Monday, April 14, 2008

NEW YORK — The U.N. 2001 anti-racism conference in Durban, South Africa, provoked a walkout by the United States and Israel, with both nations saying it had been overtaken by anti-Semitism and some in Congress claiming it had cemented the world body’s shame in the eyes of America.

The mandate for a Durban II conference early next year now worries organizers and diplomats at the United Nations, who fear the event will be a reprise.

Canada plans to boycott the event, and the United States and Israel have one foot out the door. Even the 27-nation European Union, which made it through the last conference, said it is worried.

“We did contemplate not participating,” said a French diplomat, whose country presides over the European Union the second half of this year.

“But we will go and fight for the agenda and the resolution that will be passed,” said the diplomat, who asked not to be named because he was not authorized to speak for attribution.

Concern stems not only from the 2001 event, which concluded days before the Sept. 11 attacks, but also because a Libyan diplomat now chairs the U.N. Human Rights Council, which will play a prominent role in the conference.

The White House said it will not participate in pre-conference planning and will leave it to the next administration to decide whether to attend.

Delegates from 20 countries will meet in Geneva later this month to establish the dates and location of the second World Conference Against Racism, Racial Discrimination, Xenophobia and Related Intolerance.

Colloquially, the upcoming event is known as Durban II.

“We wish they wouldn’t call it that,” said Rupert Colville, spokesman for the U.N. High Commissioner for Human Rights, the Geneva office that will not oversee the conference but will be affected by its reputation. “Durban — it has such a negative connotation.”

The follow-up conference also is likely to be held in Durban because South Africa is the only nation that has offered publicly to host it.

The first conference was designed to be inclusive, and nearly any group that could afford the airfare or find a sponsor was welcomed. Groups of demonstrators, some sporting manacles and fake whip-marks, demanded reparations for slavery.

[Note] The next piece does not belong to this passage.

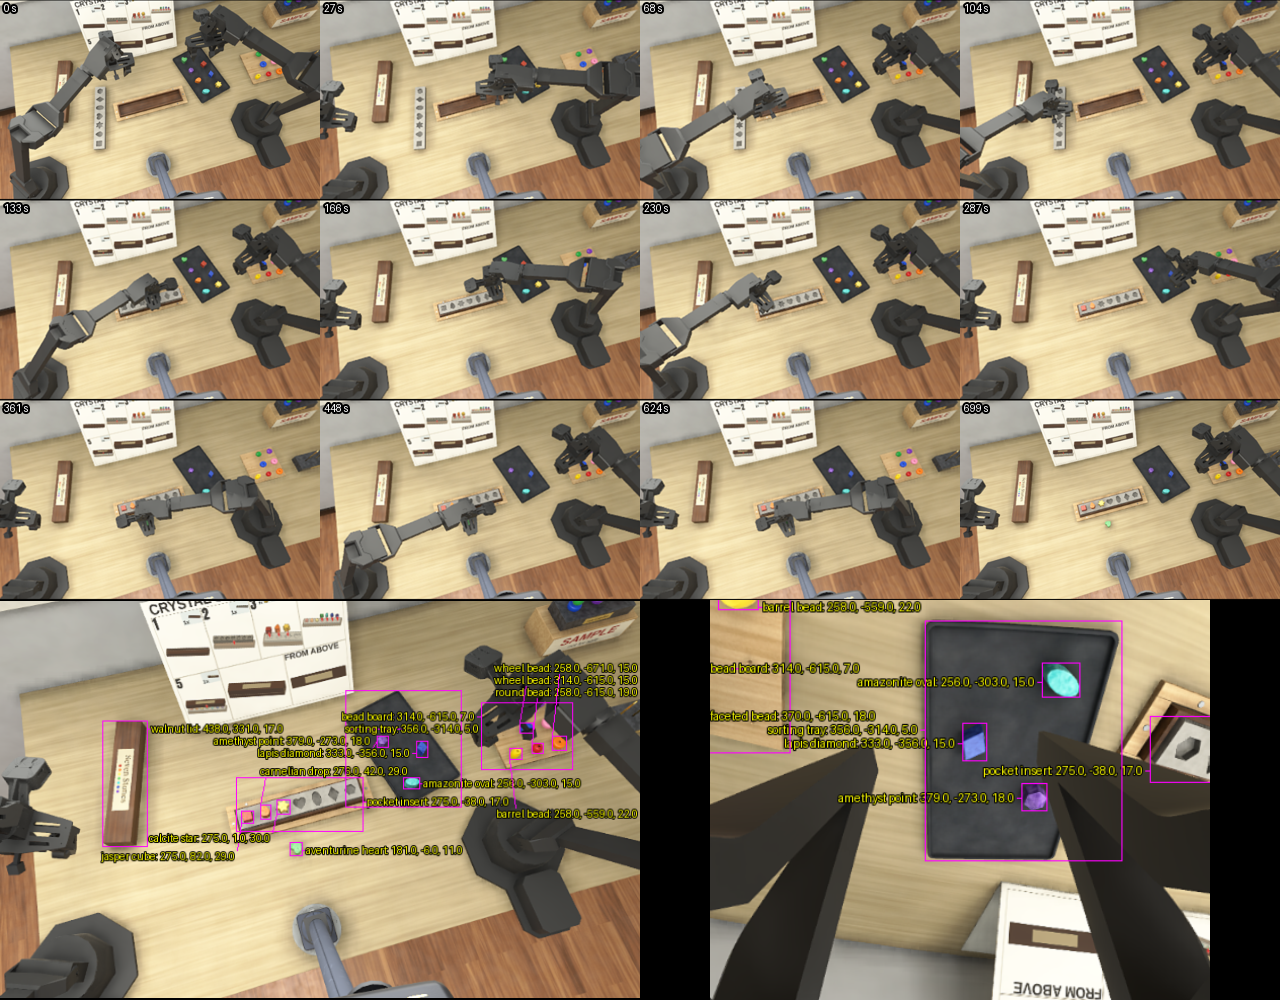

The conference featured graphic exhibits showing wounds and humiliations suffered by indigenous tribes, and religious and ethnic minorities.

The most contentious deliberations by far were among the nongovernmental organizations (NGO), whose delegates met separately from diplomats to hammer out their own declarations.

The NGO document, which was never formally released by the United Nations, declared that Zionism equals racism and condemned Israel for committing a “holocaust” against its Palestinian neighbors.

The NGO declaration also singled out for criticism beneficiaries of the trans-Atlantic slave trade, while ignoring the trade in slaves from East Africa to the Arab world.

Israel overshadowed nearly every other issue, to the chagrin of groups that were unable to air their own grievances.

“The problem with Durban was because of the way things developed on the edge of the last [conference],” Mr. Colville said. “It’s taken on a life and a mythology of its own.”

He said the organizers of the next conference likely would limit NGO participation to groups recognized by the U.N. Economic and Social Council, or those explicitly endorsed by the 20 advisory nations. The advisory panel includes Iran, Pakistan, Libya and Cuba.

Prominent Jewish leaders have urged the Bush administration to withdraw funding and boycott the conference, while 27 Republican senators recently issued a letter condemning the 2001 event as “nothing more than platform for rogue nations to make anti-Semitic declarations … under the guise of ‘human rights.’ Durban II promises to be just as much of a sham as the first conference.”